Our rating of 8 applies to the lowly base Range Rover Sport SE that’s hardly lowly at more than $70,000 to start. For that sum, buyers will get 19-inch wheels, LED headlights, leather upholstery, power-adjustable front seats, an adjustable air suspension, power liftgate, a 12.3-inch digital instrument cluster, navigation, active safety features (that we cover above) and a pair of 10.0-inch touchscreens for infotainment and climate controls. Android Auto and Apple CarPlay compatibility are in the mix, mercifully replacing the software on (just) one touchscreen. Land Rover’s new-car warranty isn’t as generous as Jaguar’s, but it’s still good: All Range Rover Sports are covered, bumper to bumper, for 4 years/50,000 miles. 

Like last year, the Range Rover Sport ascend the mountain of cash in SE, HSE, HSE Dynamic, HST, Autobiography Dynamic, and SVR trims. 

The SVR is king of the hill again, although we wouldn’t necessarily take it off road. Included in the high-po Range Rover Sport are 21-inch wheels, heated front and rear seats, three-zone climate control, premium audio from 19 speakers, advanced active safety features (covered above), performance seats shod in Windsor leather, and unique exterior accents. Before options are added, the 2020 Range Rover Sport SVR costs more than $115,00 to start. The final price can rise as high as $150,000, especially when trimmed in British Racing Green on red and black hides with premium audio and a visit from the carbon fiber fairy. Not that we’ve saved the build for our big lottery haul someday or something. 

Our recommended Range Rover Sport starts with a V-8 and the HSE Dynamic trim, which adds 21-inch wheels, a two-speed transfer case, leather upholstery, premium audio, premium audio, and soft Windsor hides for about $89,000. 

Touch Pro Duo

Range Rover’s infotainment system changed last year to twin 10.0-inch touchscreens perched one atop the other, which the automaker calls Touch Pro Duo. 

The bottom touchscreen handles climate controls and vehicle functions including terrain controls, the top screen handles navigation and audio functions.

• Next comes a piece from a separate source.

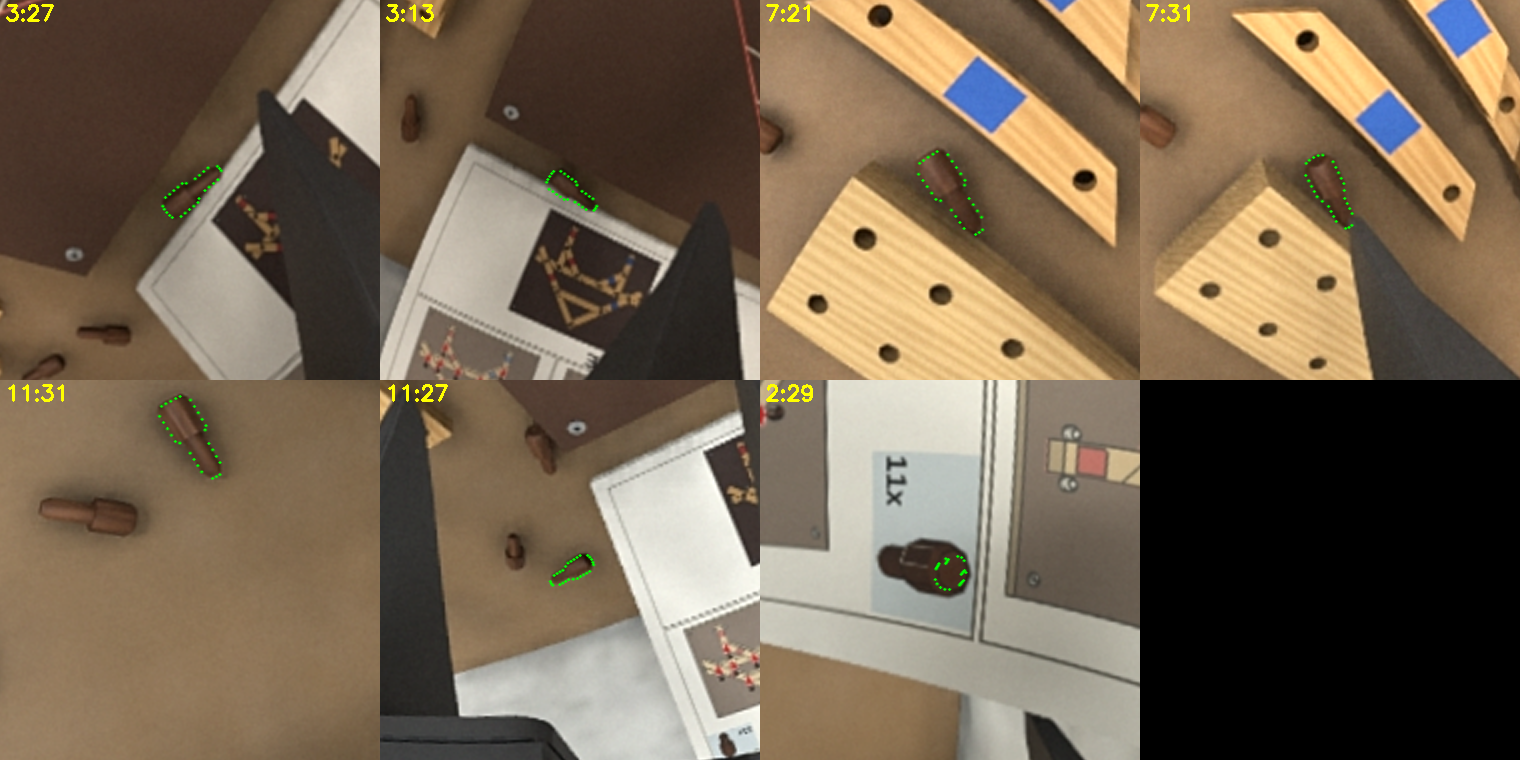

Thankfully there are still hard knobs for temperature settings and volume controls, but the rest of the news isn’t as good. 

Range Rover’s infotainment system can lag, and in some cases has completely shut off on us. There’s some reprieve via smartphone operating systems such as Apple CarPlay and Android Auto, but they’re only as stable as the hardware. And sometimes the hardware doesn’t want to play ball at all. 

It’s a minor inconvenience that most owners will anticipate or ignore, but Touch Pro Duo can be complicated for even minor tasks. Turning on the heated seats, for instance, requires physically pressing the temperature knob and twisting in one direction—easy. Adding a frequent destination or function to the favorites screen? Swipe at least two menus over, find an opening, press the “+” button, find the function, add the button, resize the button to be one icon, three icons, or more icons, then long press to set. The days of holding down a button for a favorite radio station seem far behind us.